As Mother’s Day approaches on Sunday, Americans will be reaching out to dear old mom with flowers, cards and, for those still in grade school, some heinously ugly arts and crafts. A Fidelity Investments study released this week indicates adult children might be reaching out to her for financial advice, too.

The Fidelity study finds that noticeably more mothers than fathers have had comprehensive conversations about savings, planning and retirement with their adult children. Sixty-four percent of mothers surveyed say it is “not at all difficult” to start a conversation with their children about investments and savings. Only 54% of fathers say the same.

As a result, markedly more mothers than fathers report having detailed discussions with their adult children on wills and estate planning (79% vs. 69%), the ability to cover living expenses in retirement (70% vs. 55%) or health and elder care (66% vs. 56%).

“We encourage all families to engage in detailed conversations on these topics,” says Lauren Brouhard, senior vice president for Fidelity, “and, as this research indicates, starting the discussion with mom may be a good strategy. Regardless of whom these conversations begin with, discussions about finances are deeply personal and very difficult, and often even taboo in some families.”
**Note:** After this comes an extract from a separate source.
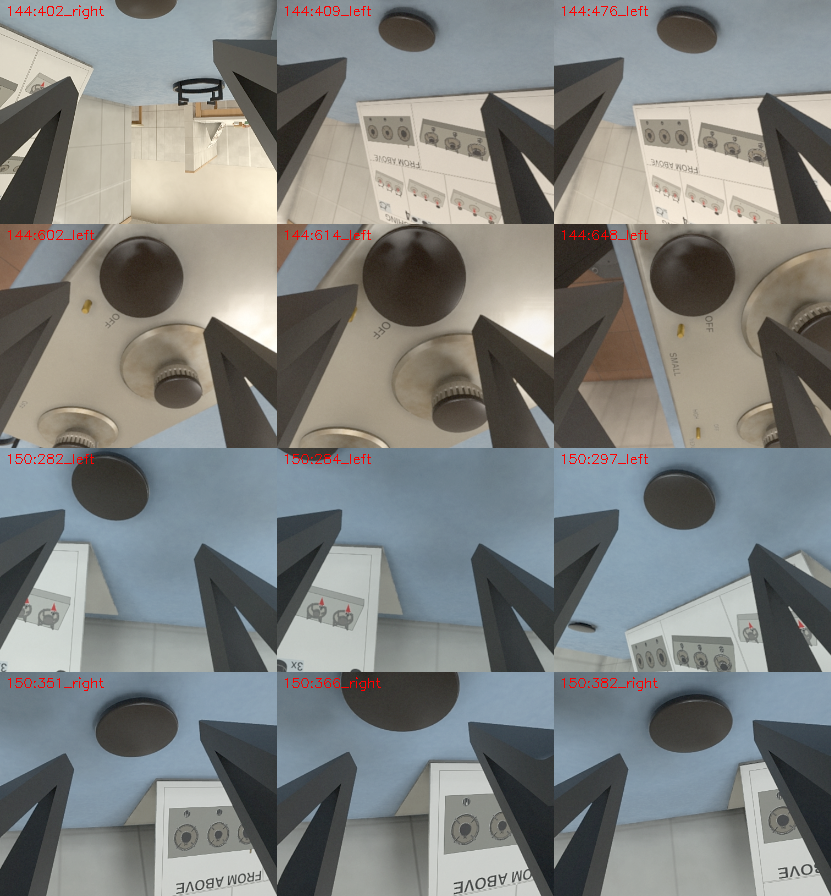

More fathers (47%) than mothers (32%) are counting on their spouse to care for them if they become ill; for mothers (13%) it’s more likely to be adult children than it is for fathers (3%). More fathers than mothers also are worried their spouse won’t be financially prepared if they pass away first (40% vs. 26%). These are important details for adult children to know when speaking with aging parents on retirement plans and the financial future.